The other sector which will have serious concerns is that of the NBFC’s and other unsecured financial lenders whose loan amounts are less than the new threshold. Such lenders will also be constrained to only move to the civil courts given that most of them cannot approach the DRT’s (not that the process is any faster there); but this handicaps them as it narrows down the recourses available and puts them in a financial strain and as far as NBFCs are concerned, they will have to figure out as to how will they manage their NPA’s as companies will become relaxed once again in terms of repayments.
The Finance and Corporate Affairs Minister of India, Mrs. Nirmala Sitharaman also stated that the Government may also consider suspending the trigger provisions under the Insolvency and Bankruptcy Code, 2016 in case the current situation following the outbreak of the COVID-19 continues to remain beyond 30.04.2020. Sections 7, 9 and 10 of the Code might be suspended for a period of six months in case the current situation shows no improvement.
Again, if the suspension cited supra materializes, it largely appears to be good news for corporate entities, including MSME’s as this will give them a breathing period to revive and focus on the business without the worry of being pushed into insolvency either by an operational or a financial creditor. But one will have to also take into account the perspective of the bankers and their concerns and challenges. It might be really difficult to once again implement the financial discipline that were just starting to be seen amongst several companies which were in the default category; but as they say extraordinary circumstances call for extraordinary measures; this could be seen as one of them and hence at this moment commenting against the same might be premature. It would be advisable to discuss this matter once the government officially takes a call on this post 15.04.2020.
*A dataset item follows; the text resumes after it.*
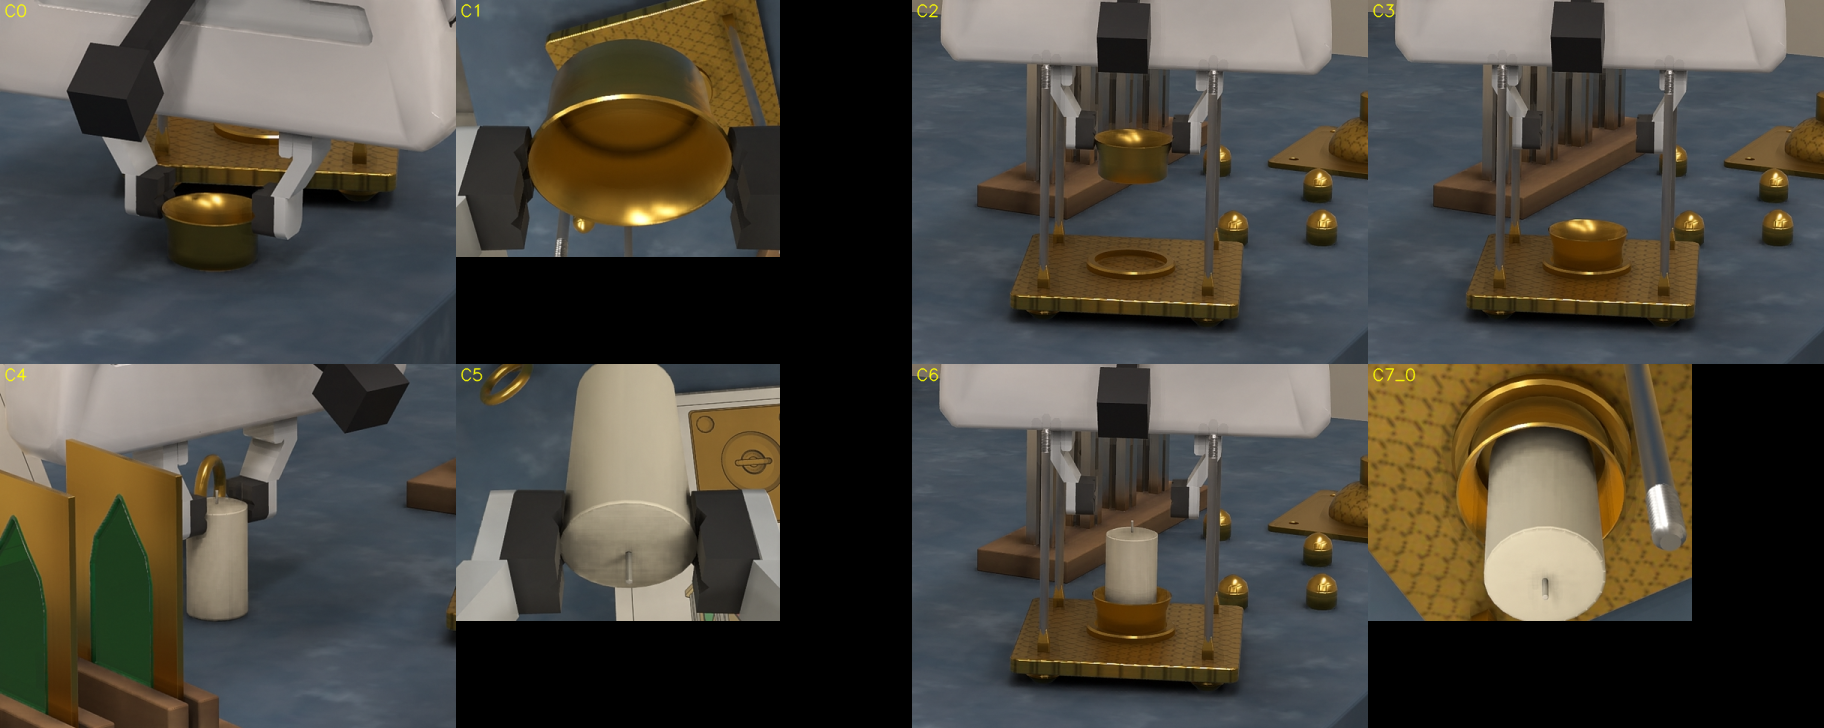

The anti-thought of the above is that when the same banker had been patient enough to allow the company to go to a level where it became a bad account and ultimately a Non-Performing Asset, they can wait for another six months and not make it appear as though the heavens will fall if the trigger of insolvency is withheld to allow the companies to revive which on a larger scale may assist the resuscitation of the economy. However these relaxations should not be seen as a precursor to withdrawal of the Code itself; as this is one piece of legislation which has been most effective and has led to recoveries of more than Rs 4 lakhs Crores; as per earlier statements of the very same finance minister. If withdrawal is going to be the case, then we are headed for some serious concerns and problems in the coming years.
By Anant Merathia, Poornima Devi & Priyanka Verma – Anant Merathia and Associates.